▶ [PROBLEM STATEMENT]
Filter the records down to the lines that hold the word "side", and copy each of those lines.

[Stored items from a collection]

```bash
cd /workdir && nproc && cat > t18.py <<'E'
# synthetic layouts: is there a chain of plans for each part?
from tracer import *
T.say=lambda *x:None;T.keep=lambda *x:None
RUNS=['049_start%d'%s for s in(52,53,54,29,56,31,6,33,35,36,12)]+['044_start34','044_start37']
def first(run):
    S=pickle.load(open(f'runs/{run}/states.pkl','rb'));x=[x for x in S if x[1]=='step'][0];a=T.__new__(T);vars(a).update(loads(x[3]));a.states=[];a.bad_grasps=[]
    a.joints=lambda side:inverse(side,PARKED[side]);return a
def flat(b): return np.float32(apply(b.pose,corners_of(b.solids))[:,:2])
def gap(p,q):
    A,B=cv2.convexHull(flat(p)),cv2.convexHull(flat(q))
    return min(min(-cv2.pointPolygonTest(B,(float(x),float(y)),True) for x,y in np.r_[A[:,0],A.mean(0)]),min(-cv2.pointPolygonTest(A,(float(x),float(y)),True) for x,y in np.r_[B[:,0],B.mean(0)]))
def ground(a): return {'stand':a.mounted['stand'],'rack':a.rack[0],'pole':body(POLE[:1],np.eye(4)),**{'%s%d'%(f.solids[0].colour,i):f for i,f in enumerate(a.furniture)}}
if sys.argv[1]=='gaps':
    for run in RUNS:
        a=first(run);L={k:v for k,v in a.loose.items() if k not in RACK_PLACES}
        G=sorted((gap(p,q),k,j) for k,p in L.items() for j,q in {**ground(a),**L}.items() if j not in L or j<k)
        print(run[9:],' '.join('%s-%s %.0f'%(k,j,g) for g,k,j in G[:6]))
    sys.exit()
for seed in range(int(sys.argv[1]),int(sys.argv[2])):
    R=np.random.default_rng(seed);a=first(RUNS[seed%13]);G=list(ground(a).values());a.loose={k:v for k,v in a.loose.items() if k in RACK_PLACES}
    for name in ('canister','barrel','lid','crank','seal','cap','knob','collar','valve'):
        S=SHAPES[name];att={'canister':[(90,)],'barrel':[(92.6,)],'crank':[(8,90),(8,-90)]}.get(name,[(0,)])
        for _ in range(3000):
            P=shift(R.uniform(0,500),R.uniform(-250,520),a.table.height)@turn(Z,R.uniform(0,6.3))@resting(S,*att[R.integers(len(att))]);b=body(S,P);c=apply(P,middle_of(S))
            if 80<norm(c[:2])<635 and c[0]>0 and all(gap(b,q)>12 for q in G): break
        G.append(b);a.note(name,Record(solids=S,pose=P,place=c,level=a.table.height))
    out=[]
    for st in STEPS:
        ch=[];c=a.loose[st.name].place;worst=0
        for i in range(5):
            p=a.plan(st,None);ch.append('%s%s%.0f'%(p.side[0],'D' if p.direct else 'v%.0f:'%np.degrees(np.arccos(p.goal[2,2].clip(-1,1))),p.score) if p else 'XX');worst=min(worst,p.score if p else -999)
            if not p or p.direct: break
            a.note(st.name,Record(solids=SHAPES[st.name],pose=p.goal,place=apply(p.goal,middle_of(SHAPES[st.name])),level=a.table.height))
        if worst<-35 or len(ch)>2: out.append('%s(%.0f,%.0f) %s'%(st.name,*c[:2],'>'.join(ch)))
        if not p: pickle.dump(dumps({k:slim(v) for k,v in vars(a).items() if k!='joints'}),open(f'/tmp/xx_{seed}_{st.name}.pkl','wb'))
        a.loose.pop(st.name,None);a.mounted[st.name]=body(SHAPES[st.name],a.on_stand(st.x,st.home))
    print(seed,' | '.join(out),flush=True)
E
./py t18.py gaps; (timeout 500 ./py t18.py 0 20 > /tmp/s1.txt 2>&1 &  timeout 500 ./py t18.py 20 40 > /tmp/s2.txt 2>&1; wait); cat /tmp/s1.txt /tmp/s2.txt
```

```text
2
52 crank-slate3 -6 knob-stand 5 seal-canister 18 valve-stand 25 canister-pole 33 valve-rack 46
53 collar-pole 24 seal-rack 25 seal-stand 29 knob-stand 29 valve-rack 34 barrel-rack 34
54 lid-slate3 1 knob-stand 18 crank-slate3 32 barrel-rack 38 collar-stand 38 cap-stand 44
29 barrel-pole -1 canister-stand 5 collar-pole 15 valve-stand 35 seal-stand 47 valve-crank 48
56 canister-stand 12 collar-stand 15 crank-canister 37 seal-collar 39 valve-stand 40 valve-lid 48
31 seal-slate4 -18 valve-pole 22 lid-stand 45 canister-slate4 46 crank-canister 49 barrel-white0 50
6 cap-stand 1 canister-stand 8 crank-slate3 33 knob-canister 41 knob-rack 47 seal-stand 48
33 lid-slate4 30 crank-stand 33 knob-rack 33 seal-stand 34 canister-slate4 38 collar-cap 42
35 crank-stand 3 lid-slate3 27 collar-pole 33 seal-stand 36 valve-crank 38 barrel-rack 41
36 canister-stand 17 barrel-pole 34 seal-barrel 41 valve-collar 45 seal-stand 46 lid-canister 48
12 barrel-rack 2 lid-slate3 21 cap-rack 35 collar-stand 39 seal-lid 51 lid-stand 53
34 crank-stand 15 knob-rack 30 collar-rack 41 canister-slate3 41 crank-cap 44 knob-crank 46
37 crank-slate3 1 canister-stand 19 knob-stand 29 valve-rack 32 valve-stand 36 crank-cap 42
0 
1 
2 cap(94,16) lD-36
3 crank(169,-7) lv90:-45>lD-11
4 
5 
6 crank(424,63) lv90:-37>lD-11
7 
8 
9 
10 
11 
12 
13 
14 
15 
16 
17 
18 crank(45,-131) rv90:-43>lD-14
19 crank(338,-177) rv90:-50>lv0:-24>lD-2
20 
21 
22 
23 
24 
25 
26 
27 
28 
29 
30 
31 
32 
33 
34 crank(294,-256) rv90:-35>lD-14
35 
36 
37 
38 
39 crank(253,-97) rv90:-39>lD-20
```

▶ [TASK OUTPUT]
    a.joints=lambda side:inverse(side,PARKED[side]);return a
            p=a.plan(st,None);ch.append('%s%s%.0f'%(p.side[0],'D' if p.direct else 'v%.0f:'%np.degrees(np.arccos(p.goal[2,2].clip(-1,1))),p.score) if p else 'XX');worst=min(worst,p.score if p else -999)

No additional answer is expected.